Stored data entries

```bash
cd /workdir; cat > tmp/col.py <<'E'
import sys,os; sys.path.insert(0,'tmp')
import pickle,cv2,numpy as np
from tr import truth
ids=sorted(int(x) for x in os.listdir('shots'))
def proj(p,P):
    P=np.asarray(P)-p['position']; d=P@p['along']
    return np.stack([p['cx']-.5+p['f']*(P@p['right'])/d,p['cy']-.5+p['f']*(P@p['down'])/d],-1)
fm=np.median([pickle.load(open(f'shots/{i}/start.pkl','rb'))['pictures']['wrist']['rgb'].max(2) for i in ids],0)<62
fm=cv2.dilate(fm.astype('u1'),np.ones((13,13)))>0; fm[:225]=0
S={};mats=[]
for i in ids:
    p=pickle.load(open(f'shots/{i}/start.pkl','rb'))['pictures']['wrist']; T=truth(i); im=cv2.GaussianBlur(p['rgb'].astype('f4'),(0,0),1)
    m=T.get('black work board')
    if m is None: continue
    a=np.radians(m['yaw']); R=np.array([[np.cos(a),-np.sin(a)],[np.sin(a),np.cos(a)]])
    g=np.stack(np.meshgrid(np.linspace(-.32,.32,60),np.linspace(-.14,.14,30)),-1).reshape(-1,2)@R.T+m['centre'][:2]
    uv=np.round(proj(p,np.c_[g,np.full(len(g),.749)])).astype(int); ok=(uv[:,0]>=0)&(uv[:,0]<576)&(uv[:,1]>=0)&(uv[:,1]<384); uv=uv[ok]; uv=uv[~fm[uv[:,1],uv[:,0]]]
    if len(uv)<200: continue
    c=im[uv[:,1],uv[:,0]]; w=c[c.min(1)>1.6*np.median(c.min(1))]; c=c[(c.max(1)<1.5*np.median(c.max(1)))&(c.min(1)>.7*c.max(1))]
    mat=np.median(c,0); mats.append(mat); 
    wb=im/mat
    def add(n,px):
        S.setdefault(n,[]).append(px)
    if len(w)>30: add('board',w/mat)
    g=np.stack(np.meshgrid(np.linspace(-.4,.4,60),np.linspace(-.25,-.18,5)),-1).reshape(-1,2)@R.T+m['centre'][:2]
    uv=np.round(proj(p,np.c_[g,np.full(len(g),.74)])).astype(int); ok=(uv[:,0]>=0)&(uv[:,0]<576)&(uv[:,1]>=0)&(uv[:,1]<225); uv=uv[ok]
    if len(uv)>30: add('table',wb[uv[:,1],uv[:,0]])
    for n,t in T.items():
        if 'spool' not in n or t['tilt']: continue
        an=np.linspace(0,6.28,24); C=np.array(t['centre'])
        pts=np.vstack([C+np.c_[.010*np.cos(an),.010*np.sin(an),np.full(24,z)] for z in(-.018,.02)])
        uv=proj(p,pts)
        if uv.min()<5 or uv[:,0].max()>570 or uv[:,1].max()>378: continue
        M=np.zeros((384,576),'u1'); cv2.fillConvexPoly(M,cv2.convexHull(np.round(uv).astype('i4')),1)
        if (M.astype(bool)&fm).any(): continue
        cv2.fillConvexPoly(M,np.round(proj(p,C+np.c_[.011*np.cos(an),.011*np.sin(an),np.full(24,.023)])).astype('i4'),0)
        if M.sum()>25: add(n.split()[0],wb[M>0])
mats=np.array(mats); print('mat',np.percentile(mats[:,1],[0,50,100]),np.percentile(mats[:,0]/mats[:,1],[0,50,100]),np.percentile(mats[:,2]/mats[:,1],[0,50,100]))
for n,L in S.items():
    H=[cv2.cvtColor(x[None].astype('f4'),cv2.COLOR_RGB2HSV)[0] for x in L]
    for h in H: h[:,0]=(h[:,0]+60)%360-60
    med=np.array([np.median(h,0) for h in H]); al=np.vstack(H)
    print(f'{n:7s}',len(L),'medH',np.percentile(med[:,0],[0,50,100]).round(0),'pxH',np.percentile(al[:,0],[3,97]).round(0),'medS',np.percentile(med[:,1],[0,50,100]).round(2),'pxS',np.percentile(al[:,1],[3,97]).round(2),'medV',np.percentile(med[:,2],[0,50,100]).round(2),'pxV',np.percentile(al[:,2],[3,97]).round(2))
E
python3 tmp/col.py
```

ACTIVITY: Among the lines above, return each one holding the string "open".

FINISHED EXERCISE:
fm=np.median([pickle.load(open(f'shots/{i}/start.pkl','rb'))['pictures']['wrist']['rgb'].max(2) for i in ids],0)<62
    p=pickle.load(open(f'shots/{i}/start.pkl','rb'))['pictures']['wrist']; T=truth(i); im=cv2.GaussianBlur(p['rgb'].astype('f4'),(0,0),1)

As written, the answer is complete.